Мгновение казалось, что смысл слов так и не дошел до сознания незнакомца, что он вот-вот отстранит журналиста с пути и тут же забудет о его существовании. Однако в выражении его лица что-то изменилось.
- Вы пресса? - вопрос прозвучал как обвинение. - Человек, который обо всем судит, ни в чем не участвуя? Уж не хотите ли вы сказать, что вы мой сторонник?
- А разве мир делится на ваших сторонников и ваших противников?
- Сейчас да, потому что от этого зависит судьба тех, на Ганимеде.
- Не зная, в чем дело, я не могу быть ничьим сторонником.
- А узнав суть дела, вы станете?
- Не обязательно стану, не обязательно вашим союзником, но без этого я уж заведомо не смогу занять никакой позиции.
- Откровенно! Что ж, дороги любые усилия... Для начала такой вопрос: почему врач, постоянно имея контакт с больными, сам заражается редко?
- Меры предосторожности, очевидно.
- А когда врач не знал этих мер? В средневековье? Так как же?
- Но разве какая-нибудь чума больше щадила врачей?

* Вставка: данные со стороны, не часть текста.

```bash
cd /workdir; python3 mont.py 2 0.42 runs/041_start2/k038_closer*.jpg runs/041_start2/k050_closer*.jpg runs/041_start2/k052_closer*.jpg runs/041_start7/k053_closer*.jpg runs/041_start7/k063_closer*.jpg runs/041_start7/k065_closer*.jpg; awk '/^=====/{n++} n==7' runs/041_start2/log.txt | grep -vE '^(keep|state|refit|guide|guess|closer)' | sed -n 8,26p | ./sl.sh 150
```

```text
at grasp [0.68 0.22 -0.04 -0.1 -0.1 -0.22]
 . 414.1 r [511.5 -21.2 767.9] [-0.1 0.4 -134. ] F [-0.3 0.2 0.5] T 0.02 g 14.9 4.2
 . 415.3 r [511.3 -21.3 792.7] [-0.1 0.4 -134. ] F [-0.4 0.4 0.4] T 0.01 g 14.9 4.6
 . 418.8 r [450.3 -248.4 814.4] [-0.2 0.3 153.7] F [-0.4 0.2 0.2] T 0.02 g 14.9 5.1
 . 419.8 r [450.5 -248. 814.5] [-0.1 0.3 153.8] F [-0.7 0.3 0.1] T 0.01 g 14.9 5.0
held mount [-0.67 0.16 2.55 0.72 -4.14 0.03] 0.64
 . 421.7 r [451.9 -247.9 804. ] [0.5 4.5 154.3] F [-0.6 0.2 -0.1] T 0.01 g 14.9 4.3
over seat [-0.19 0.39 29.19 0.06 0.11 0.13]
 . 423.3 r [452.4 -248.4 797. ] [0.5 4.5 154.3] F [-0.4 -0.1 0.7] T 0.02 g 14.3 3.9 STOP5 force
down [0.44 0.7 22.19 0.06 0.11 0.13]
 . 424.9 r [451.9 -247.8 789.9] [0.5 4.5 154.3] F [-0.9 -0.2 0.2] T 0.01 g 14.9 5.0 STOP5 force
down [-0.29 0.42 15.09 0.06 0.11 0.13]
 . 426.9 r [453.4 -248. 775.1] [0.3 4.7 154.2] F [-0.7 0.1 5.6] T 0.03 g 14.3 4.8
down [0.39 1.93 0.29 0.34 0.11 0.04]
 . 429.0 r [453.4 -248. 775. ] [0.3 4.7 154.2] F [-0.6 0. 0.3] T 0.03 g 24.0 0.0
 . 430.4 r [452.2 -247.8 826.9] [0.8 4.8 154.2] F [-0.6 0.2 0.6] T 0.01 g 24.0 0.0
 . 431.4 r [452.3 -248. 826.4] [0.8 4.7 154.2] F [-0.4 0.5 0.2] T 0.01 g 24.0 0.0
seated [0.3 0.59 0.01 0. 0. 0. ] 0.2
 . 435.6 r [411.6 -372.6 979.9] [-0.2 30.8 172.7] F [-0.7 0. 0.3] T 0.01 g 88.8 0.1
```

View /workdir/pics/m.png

- Да! Это не домыслы - статистика. Ответом, почему так происходит, может служить знаменитый казус с доктором Петтенкофером.
- Простите?
- Петтенкофер - научный враг великого Коха. Когда последний открыл возбудителей холеры, то Петтенкофер с профессорским упрямством, которое может соперничать только с ослиным, твердил, что все это вздор. Чтобы окончательно посрамить Коха, он демонстративно выпил культуру самых свирепых вибрионов. И, представьте, его даже не стошнило! Этот случай до сих пор вызывает изумление, а ответ прост. Петтенкофер не заболел потому, что не верил в возможность болезни! Искренне, фанатично не допускал мысли, что вибрионы смертоносны. Вот это и есть ключ: человек не заболеет, если он абсолютно, до последней клеточки мозга убежден в своей неуязвимости.